Gamification, as already established, uses game-like elements to make otherwise mundane and cumbersome non-game scenarios like education and exercise more interesting, engaging and fun. The common elements used in gamification are points, badges and rewards. As gamification has evolved, these elements have morphed to form different levels of gamification:
Level 1 – Content gamification
Have you ever played ‘Jeopardy’ or ‘Who wants to be a Millionaire?’ While these are considered “game” shows, the premise is to see how strong your “knowledge” is, which is a fundamental component of learning. Every right answer wins you points, and wrong answers may find you losing points. This is an example of basic gamification – Activities generate points and accumulation of points creates an automated leader board. Better the performance, higher the points.
Level 2 – Structural gamification
Diving a step deeper into gamification, and you will find apps like ‘Duolingo’, the language app. Structural gamification functions on the concept of badges. The content and activities given to learners are divided into modules or groups. As learners complete a module or group, their collective points help them gain a badge, a form of recognition for having achieved something others haven’t. This keeps the engagement going. Better the performance, more badges that the learner collects.

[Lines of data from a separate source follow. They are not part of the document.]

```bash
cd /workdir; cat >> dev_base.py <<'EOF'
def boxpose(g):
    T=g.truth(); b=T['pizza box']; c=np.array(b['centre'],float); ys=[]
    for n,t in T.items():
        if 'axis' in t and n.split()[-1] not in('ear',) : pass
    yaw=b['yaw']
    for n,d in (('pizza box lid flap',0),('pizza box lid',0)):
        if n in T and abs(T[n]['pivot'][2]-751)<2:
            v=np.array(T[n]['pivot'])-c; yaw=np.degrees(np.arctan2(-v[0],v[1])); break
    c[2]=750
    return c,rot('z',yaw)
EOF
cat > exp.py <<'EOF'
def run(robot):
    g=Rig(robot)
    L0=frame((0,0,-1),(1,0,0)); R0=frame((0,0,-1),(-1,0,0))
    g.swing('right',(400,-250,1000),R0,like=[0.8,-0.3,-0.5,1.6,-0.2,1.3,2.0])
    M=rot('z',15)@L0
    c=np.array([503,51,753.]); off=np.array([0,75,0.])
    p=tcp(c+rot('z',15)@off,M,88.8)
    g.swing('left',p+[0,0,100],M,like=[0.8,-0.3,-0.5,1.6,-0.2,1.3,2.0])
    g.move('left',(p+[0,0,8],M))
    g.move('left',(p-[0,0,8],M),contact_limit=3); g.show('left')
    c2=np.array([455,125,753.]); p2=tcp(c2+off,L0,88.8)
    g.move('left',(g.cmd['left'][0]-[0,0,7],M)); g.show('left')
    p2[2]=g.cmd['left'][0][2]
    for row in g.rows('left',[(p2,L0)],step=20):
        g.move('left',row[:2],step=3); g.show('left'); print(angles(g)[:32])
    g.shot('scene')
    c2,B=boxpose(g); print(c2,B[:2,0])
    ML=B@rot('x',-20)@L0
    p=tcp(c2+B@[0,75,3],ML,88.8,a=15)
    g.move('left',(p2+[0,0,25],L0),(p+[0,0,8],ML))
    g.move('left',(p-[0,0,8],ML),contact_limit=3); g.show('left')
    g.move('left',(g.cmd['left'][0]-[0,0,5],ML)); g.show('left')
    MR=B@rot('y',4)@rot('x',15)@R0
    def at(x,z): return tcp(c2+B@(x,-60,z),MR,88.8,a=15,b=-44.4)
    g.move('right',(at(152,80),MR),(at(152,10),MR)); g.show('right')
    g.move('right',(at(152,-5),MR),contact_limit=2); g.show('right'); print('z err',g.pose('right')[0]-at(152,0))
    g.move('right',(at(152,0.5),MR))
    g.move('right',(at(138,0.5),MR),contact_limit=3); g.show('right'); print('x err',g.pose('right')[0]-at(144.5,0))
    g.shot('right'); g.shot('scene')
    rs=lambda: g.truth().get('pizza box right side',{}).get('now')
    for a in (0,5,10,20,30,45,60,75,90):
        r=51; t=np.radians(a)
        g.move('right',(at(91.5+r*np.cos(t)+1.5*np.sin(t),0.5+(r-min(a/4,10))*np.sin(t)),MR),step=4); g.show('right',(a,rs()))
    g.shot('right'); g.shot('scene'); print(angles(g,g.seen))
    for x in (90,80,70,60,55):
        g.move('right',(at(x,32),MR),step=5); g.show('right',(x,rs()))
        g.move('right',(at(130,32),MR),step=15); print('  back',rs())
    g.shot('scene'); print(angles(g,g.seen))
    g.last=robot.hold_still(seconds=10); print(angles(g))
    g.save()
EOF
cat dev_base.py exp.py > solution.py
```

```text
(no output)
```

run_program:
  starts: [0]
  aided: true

Level 3 – Performance gamification
Performance gamification is the best-case scenario. If you’ve looked at fitness apps like RunKeeper or Pear Fitness Coach, they embody gamification in its truest sense. How do they do it? By demonstrating impact. RunKeeper and Pear Fitness Coach, for example, employ Artificial intelligence to track individual performance and provide personalized coaching and feedback.
When it comes to learning, simple classroom activities and board-games can give learners points and scores. eLearning is known to incorporate the module-based learning to support badges. Udemy and Coursera are great examples of structural gamification in learning. The holy-grail, however, in performance gamification, is the use of artificial intelligence and virtual reality. Simulations are a good example of performance gamification, incorporating artificial intelligence for feedback and reporting, and virtual reality for safe learning and practice without fear.
How well are you able to train and engage your millennial workforce?